Organic And Direct Traffic: Not The Same Side Nor The Same Coin

Website Design and Development

Website design and development is key to business success in the 21st century. It’s all about web presence. You’ve most likely heard the terms “direct” traffic and “organic” (no, not the vegetable kind) web traffic. The simplified definition of each is that direct traffic refers to visitors entering in your company’s URL directly (thus the name) and organic traffic refers to search engine visits. There are complexities and other differences that are important to understand for today’s web developers and entrepreneurs. We’ll look at some of these below.

Web analytic platforms use a particular calculus (no, not the difficult branch of mathematics) to determine sources of traffic for websites. Here are some terms and what they mean.

  • Organic traffic. This is traffic that is “earned,” as it were, not paid for.
  • Direct traffic. This is traffic that is entering a URL directly and not referred from another website.
  • Paid traffic. As the name suggests, this is traffic resulting from the paid advertising of companies, such as Google AdWords among others.
  • Email traffic. This is traffic from email marketing.
  • Social media traffic. Of course, this is traffic directed from social media sites, such as Facebook, Twitter, and LinkedIn.
  • Referral traffic. This is traffic that is “referred” to a visitor outside of one of the major search engines.
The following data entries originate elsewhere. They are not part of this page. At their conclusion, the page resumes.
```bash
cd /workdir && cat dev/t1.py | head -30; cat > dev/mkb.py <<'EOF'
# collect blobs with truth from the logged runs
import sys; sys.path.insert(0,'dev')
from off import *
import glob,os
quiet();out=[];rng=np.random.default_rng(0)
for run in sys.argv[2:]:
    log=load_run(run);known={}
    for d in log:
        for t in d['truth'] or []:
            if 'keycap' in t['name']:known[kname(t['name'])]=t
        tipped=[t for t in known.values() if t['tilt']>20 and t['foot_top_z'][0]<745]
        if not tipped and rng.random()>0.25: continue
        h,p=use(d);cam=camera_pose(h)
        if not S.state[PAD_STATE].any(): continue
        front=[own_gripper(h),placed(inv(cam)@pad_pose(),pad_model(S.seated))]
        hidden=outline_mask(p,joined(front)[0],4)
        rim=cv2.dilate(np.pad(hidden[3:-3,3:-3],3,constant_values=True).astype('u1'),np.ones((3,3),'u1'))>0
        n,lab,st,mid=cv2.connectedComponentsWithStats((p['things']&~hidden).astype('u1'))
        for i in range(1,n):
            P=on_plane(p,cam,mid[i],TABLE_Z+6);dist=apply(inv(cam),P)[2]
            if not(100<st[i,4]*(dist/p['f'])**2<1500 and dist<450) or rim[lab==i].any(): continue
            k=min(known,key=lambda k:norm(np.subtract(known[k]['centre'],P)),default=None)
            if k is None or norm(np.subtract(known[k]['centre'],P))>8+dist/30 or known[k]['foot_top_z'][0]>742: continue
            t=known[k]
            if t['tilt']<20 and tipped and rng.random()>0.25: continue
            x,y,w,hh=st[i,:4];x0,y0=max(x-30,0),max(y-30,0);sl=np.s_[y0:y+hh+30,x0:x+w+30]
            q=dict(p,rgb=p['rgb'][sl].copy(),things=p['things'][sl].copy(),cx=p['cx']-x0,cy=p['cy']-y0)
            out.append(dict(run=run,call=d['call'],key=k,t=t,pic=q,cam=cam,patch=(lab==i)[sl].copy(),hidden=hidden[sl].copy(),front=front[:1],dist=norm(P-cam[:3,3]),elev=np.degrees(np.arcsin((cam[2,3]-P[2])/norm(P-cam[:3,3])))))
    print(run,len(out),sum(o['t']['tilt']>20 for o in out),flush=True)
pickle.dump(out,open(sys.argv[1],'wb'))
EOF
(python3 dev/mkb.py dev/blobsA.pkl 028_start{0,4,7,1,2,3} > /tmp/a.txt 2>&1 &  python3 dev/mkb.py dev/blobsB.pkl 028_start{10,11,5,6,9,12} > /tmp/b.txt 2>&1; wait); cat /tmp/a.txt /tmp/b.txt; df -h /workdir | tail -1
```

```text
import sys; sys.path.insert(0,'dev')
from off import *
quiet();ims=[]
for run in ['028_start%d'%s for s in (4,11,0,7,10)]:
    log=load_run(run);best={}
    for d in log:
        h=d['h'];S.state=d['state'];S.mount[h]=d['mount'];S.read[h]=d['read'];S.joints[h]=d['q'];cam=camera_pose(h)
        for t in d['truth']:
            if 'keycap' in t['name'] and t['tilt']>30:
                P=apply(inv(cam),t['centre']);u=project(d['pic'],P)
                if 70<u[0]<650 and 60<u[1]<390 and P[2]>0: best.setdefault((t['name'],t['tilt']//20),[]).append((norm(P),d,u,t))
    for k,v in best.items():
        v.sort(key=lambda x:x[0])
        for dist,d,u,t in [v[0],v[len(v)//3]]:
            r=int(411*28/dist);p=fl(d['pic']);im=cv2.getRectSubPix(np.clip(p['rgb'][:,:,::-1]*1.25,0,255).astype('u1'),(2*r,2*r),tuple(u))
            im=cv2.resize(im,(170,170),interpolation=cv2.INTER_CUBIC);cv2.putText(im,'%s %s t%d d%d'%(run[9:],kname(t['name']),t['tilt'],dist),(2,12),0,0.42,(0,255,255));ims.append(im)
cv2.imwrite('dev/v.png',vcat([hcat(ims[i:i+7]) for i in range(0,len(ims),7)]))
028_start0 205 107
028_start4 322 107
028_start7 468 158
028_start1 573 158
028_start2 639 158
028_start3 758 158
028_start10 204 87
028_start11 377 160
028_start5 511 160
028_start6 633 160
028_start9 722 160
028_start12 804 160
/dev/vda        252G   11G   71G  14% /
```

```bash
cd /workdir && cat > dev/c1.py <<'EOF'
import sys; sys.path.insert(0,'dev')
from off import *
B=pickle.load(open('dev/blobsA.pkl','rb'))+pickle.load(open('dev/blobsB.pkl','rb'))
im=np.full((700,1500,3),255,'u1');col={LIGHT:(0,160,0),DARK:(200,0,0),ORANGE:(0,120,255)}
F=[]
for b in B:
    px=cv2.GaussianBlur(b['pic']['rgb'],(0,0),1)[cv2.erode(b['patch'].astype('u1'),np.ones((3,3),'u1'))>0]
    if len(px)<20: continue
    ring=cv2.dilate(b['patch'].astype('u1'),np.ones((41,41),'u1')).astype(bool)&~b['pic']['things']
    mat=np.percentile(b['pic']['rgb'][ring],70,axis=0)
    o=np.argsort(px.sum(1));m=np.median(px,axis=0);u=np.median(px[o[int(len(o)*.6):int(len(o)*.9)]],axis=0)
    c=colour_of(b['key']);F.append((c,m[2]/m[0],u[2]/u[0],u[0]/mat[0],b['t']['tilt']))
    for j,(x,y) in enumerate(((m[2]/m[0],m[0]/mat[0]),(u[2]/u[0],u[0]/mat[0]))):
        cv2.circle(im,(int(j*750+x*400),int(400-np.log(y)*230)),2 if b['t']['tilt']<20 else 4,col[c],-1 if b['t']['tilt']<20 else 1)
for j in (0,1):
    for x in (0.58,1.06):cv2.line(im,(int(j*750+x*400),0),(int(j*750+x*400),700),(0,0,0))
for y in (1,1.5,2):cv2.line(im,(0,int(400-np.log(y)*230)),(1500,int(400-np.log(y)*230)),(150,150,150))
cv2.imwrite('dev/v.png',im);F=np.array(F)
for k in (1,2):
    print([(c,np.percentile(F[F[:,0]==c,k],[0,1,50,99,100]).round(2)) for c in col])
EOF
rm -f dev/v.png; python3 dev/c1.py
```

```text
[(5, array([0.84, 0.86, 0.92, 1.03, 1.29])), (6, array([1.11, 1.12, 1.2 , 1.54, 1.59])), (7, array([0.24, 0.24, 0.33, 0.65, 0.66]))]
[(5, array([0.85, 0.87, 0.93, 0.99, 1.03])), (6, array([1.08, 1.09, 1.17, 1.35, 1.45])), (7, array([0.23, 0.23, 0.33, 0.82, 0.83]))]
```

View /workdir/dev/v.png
Some stats: Fifty-one (51) percent of all website traffic is organically searched. Ten (10) percent is from paid traffic and 5 percent comes from social media traffic. The remaining 34 percent comes from all other sources.

Let’s examine direct traffic and organic traffic further.

Direct Traffic

Direct traffic often comes from employees of the company for whom entering in their company’s website (usually bookmarked, we presume) is all part of a day’s work. Customers of a company are also culprits of direct traffic due to return business. They do not need to look up company B when they regularly get their widgets from company A. Then there is word of mouth directed traffic. A web browser (a person, not a thing) has heard about a company’s website and decides to enter into their browser (the thing, not the person). They do not need to look for it through a search engine results because they remember the URL.

Organic Traffic

Organic search traffic is defined by those who explore by means of a search engine such as Bing or Google. Inbound marketers want to increase organic searches, which can affect a company’s website design and development. Organic traffic excludes traffic from paid advertising, but that is not to say that there is not an impact.
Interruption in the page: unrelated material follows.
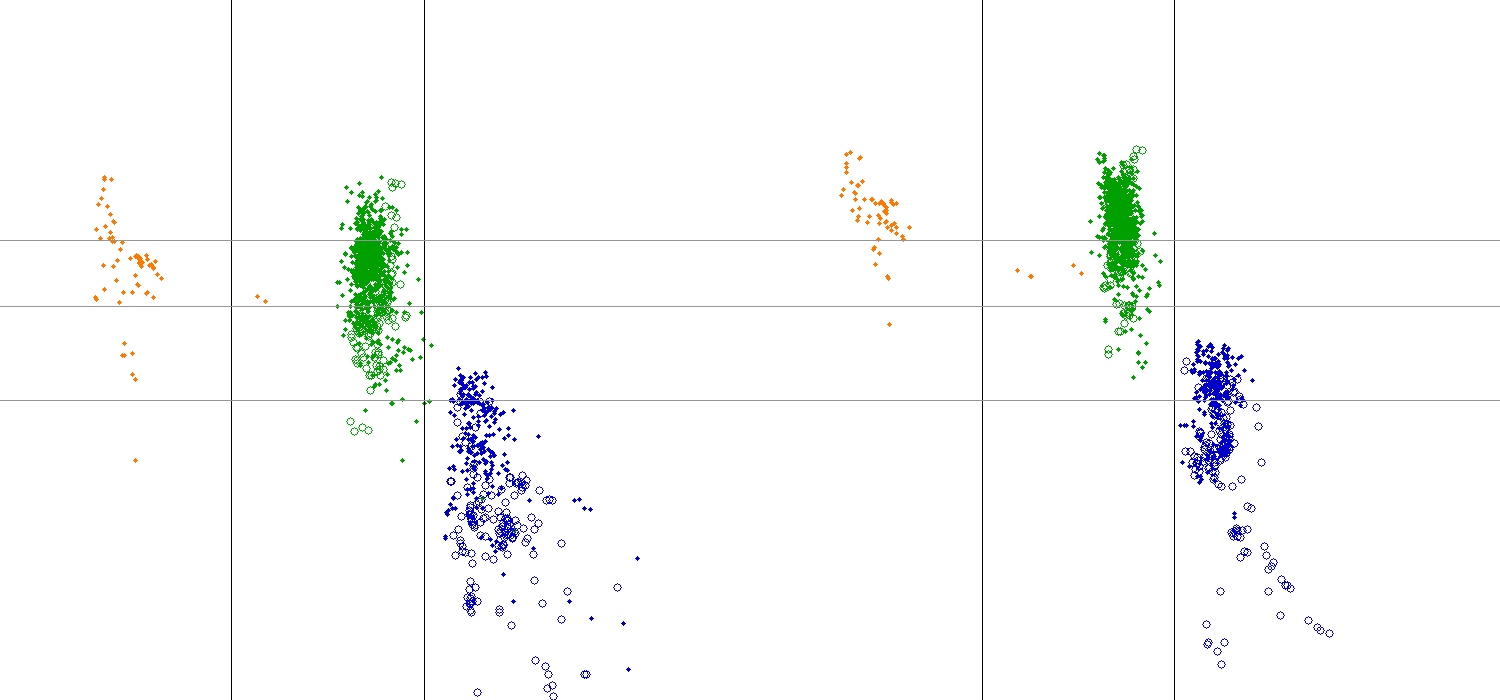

Today, we are conditioned to say or respond to “Google it.” When we do this, the ads are displayed first, and this has somewhat of a subliminal effect if you will. The big name search engines have gained users’ trust and therefore a paid ad at the top can influence the web user whether they click on that link or not. On a later search or later on in an initial search a web user may click on a website for which there was an ad even though they passed up the ad. Organic search rankings are often spurred by those who have been taught to scroll down past the ads, which are marked with the small box with “ad” stamped inside.

Organic traffic owes a debt of gratitude to SEO keywords as a primary source. Good use of SEO keywords compete well and increase a website’s ranking, which will garner more organic traffic. Entrepreneurs, marketers and those creating a new website do well to implement best practices based on knowledge of web traffic sources to succeed in their website design and development goals.